Изменить размер шрифта - +
Не нахожу ничего смешного во вспоротых животах.

Пока он взбирался по помосту к выходу, вслед ему улюлюкали даже его сотоварищи. В лавке на площади он сторговал за серебряную британскую монету кисть винограда и право ополоснуть его в бочке с вином, где плавали виноградные черенки. Он принялся мрачно жевать.

И эти люди сочли «Тита Андроника» не в меру кровавым! Пусть Бёрбедж и остальные сами дают спектакль после званого ужина с графьями и принцами. Он, Уилл, не намерен развлекать убийц лошадей. Он лошадей любит. Как отчаянно он рыдал, когда отец продал старого смирного суффолкского жеребца по кличке Гнедыш — с мохнатыми, вечно вымазанными грязью ногами — на живодёрню, где из него выварили клей.

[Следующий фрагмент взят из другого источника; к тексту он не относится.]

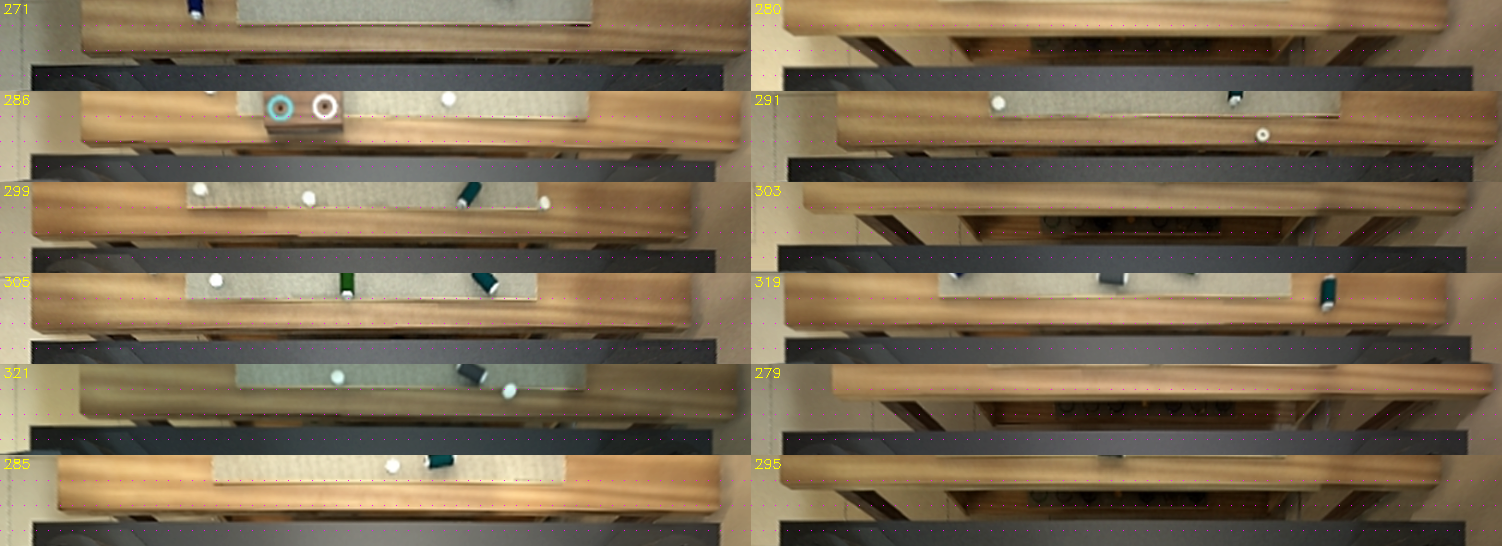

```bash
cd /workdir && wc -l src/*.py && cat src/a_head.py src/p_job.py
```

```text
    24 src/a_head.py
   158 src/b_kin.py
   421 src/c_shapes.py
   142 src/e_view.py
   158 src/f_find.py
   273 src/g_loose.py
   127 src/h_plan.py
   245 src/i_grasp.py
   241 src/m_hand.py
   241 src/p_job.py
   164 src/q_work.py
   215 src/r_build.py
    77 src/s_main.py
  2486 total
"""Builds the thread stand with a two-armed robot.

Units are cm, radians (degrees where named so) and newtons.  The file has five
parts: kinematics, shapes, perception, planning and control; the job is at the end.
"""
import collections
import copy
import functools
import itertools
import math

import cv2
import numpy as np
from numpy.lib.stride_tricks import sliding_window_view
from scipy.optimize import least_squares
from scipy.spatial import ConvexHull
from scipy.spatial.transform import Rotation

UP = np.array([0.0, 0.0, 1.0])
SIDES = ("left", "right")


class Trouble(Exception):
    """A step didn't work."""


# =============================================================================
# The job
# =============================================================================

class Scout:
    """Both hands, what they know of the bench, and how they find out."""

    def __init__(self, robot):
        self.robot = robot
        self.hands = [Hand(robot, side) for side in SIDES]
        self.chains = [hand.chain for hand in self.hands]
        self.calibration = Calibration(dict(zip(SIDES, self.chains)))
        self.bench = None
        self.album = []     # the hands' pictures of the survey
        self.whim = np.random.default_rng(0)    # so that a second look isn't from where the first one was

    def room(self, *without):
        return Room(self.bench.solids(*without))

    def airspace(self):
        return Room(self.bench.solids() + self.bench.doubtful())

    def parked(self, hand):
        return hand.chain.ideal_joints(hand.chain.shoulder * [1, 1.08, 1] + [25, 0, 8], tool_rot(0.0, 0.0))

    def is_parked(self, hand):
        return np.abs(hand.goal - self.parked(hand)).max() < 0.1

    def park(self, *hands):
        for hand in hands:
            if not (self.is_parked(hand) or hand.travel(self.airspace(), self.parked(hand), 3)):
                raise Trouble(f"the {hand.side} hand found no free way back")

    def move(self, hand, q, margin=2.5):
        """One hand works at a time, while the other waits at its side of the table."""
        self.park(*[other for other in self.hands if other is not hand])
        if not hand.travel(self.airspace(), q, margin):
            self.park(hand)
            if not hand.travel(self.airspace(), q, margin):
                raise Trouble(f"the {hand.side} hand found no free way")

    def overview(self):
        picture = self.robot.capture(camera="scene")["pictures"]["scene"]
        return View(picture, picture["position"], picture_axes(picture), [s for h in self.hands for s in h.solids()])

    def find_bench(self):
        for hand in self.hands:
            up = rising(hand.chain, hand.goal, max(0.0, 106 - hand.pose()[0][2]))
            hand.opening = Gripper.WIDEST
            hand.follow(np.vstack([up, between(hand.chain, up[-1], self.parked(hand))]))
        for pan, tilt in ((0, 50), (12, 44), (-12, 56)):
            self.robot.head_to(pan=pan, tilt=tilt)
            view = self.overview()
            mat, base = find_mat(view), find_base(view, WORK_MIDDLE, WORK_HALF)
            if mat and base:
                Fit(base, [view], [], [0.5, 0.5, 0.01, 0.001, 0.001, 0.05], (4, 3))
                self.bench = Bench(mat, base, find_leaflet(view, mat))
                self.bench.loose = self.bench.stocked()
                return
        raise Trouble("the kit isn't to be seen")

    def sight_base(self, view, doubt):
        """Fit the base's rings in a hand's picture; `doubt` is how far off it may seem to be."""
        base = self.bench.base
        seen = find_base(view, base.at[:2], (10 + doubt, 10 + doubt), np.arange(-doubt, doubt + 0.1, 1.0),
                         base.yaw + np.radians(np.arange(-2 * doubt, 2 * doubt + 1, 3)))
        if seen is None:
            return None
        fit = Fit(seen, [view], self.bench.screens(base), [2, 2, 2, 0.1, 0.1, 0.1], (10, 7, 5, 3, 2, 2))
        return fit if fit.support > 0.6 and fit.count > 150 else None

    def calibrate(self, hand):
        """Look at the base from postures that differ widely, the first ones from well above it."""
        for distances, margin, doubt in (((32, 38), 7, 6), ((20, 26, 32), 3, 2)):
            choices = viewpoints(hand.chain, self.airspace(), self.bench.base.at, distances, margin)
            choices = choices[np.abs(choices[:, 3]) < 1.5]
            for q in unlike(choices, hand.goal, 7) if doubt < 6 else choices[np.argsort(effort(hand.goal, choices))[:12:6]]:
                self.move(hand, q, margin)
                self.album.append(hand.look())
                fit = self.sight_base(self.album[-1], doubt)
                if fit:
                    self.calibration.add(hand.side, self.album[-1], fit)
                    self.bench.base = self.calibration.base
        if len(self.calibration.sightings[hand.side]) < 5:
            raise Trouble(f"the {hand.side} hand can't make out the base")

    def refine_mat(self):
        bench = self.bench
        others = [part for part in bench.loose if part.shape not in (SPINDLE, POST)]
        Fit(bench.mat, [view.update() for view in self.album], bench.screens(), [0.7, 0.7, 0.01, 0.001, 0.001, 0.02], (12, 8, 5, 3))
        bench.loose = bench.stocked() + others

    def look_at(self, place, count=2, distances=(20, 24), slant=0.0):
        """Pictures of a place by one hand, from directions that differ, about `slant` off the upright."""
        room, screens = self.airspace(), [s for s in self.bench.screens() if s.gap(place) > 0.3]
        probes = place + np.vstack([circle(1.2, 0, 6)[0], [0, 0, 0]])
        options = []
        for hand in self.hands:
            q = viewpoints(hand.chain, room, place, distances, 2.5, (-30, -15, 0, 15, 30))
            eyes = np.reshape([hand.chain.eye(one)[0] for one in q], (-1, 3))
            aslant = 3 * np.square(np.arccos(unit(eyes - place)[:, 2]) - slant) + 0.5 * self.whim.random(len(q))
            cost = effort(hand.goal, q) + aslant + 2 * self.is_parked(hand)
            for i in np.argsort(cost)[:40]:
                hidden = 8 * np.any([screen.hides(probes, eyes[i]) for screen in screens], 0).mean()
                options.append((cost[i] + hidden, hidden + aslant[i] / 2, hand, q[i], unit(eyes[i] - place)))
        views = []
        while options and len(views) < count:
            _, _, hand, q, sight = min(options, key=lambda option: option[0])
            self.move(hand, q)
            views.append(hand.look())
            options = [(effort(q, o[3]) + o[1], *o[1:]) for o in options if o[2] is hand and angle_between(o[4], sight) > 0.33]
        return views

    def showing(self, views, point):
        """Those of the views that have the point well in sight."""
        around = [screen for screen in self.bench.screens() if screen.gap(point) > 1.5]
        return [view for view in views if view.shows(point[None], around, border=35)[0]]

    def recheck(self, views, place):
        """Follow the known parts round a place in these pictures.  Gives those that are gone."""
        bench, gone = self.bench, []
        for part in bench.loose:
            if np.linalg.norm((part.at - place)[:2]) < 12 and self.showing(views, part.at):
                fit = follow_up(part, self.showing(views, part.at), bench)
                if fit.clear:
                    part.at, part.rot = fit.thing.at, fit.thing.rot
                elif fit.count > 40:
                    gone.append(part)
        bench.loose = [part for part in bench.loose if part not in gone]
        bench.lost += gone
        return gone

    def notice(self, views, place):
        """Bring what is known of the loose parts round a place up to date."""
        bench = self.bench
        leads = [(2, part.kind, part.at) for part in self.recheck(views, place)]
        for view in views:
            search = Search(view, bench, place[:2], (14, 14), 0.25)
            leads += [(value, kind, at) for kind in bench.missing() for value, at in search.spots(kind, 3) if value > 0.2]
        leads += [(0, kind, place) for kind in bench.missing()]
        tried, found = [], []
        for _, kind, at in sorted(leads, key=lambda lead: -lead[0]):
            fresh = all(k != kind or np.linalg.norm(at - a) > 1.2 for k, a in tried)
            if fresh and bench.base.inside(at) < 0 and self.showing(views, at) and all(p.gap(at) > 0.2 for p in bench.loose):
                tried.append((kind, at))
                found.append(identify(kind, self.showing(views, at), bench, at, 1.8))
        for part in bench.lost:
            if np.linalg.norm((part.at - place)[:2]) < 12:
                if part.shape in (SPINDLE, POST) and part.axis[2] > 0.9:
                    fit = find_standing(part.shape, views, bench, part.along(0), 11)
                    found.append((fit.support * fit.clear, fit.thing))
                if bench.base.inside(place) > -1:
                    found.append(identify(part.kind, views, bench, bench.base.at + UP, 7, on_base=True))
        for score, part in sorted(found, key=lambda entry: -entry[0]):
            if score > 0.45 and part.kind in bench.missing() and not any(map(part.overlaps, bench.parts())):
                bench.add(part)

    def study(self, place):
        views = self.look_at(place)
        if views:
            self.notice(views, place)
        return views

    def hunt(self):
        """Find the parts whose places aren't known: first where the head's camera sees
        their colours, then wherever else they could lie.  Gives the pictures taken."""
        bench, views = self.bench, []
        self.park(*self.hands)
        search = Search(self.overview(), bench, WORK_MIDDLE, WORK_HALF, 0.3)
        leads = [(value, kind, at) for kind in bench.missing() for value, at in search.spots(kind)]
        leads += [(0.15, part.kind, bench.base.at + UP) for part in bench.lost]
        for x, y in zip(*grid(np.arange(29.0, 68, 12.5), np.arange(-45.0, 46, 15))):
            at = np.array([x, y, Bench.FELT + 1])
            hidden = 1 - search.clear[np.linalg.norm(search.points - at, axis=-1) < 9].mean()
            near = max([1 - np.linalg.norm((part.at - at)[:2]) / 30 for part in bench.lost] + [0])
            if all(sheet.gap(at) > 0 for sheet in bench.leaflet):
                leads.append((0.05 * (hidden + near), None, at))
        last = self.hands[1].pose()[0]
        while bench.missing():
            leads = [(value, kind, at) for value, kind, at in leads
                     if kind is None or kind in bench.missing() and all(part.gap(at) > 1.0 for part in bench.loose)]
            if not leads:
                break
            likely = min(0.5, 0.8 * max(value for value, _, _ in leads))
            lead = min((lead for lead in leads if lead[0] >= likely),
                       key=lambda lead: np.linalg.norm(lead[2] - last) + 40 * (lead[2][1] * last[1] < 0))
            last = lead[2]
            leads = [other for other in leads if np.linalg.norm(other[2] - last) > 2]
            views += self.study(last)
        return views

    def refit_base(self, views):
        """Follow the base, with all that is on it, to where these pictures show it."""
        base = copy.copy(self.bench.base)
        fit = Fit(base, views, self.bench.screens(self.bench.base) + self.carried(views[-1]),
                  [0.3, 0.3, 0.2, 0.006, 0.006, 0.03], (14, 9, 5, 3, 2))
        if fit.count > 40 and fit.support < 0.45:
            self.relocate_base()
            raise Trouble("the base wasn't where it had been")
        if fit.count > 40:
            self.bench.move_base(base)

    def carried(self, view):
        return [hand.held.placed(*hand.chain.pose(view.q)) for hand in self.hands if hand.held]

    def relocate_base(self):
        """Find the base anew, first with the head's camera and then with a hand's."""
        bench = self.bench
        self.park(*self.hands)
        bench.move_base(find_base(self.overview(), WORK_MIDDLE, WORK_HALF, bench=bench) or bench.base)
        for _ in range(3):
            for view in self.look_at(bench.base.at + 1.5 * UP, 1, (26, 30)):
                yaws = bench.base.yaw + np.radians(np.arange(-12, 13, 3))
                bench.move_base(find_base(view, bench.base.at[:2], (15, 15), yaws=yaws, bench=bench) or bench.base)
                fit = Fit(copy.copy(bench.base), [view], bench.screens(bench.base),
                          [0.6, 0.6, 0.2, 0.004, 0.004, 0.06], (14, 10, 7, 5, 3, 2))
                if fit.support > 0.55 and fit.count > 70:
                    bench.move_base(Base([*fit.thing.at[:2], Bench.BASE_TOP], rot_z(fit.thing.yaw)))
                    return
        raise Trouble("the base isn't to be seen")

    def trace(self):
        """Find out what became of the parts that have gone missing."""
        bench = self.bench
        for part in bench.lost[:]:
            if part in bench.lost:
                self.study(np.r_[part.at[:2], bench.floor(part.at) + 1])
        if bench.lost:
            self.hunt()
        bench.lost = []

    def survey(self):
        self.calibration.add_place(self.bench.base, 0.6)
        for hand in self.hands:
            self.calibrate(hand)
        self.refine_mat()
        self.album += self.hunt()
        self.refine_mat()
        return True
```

Вечером испанская знать томилась на сумбурном представлении «Бесплодных усилий любви», убеждаясь, что британские драматурги способны лишь нагнать страх или скуку, но отнюдь не развлечь или просветить, а на площади перед собором жарили заколотого на корриде быка и швыряли куски крикливым нищим. Потные плебеи дрались за жилы и хрящи, рвали друг у друга из рук обуглившиеся куски филея. Как же он ненавидит плебс, думал Уилл, невольно наслаждаясь живостью картины: разгорячённые лица, языки пламени на бесстрастном фоне величественного собора. Дон Мануэль подвёл к нему человека, лицо которого казалось смутно знакомым. Ухмыльнувшись, тот заговорил на неизвестном наречии. Однако Уилл разобрал слово майда, по-арабски кишки. Догадка подтвердилась, когда незнакомец явственно произнёс, по-кастильски, эстомаго — Уилл уже выучил, что это живот. Дон Мануэль смущённо перевёл:

— Он говорит, что в театре вы на кровь и кишки смотрите спокойно, а от настоящей жизни убегаете. Он видел, как вы ушли с корриды. Его зовут, извините, что сразу не сказал, Мигель де Сервантес Сааведра. А это — Уильям Шекспир.

— Чекспир? — Сервантес слышал имя впервые.

— Драматург, муаллиф, — пояснил Уилл. — Тэатро, Лондрес. Я и вправду не терплю кровь… Но апетито, сангрэ. А в театре я должен угождать публике. Это моё испытание, михна.

Сервантес, похоже, не очень-то ему поверил. Лицо испанца было точно высечено из камня, редеющие волосы открывали великолепно вылепленный лоб. Кожа смуглая, морщинистая, борода седая. Он сутулился, точно гребец на галере, в любой миг готовый сжаться от удара кнутом. Рядом с ним Уилл чувствовал себя неженкой, маменькиным сынком, баловнем судьбы.

— Позвольте предложить вам шребун? — отважился он.

Выпить? Сервантес пожал плечами: пить с человеком, не обладающим даром речи? Он добавил что-то еще. Дон Мануэль перевёл: приглашает их обоих к себе домой. У него вино получше, чем ослиная моча, что продают в здешних бодегах. Сервантес окажет гостеприимство собрату-писателю из страны, кою не велено больше считать врагом Испании и, следовательно, человечества, однако же гостеприимство будет кратким. У него, Сервантеса, болит голова, и ему следует в скором времени попытаться заснуть. Испанец похромал прочь, и они двинулись следом, оставив позади умирающий костер и обглоданную тушу. Человек, размышлял Уилл на ходу, отличается от дикого зверя даром речи, но — стоит выйти за порог — этот дар улетучивается. Вавилонская башня — не сказка, а чистая правда. Только звери поймут друг друга везде, только звери…

Дик Бёрбедж корежит монолог Болингброка из «Ричарда II» нескладной отсебятиной. Однако, смысл передает верно.

Тесный домик Сервантеса был пропитан густыми запахами кухни — чеснок, оливковое масло, специи, которые Уилл помнил по мавританским базарам. В крошечной гостиной жались друг к другу низкие мавританские табуреты, круглый, в чернильных пятнах стол, книги — числом около восьмидесяти. Одна лежала на потёртом мавританском ковре у ног Сервантеса, который, с неуместным для хозяина эгоизмом, занял единственный стул.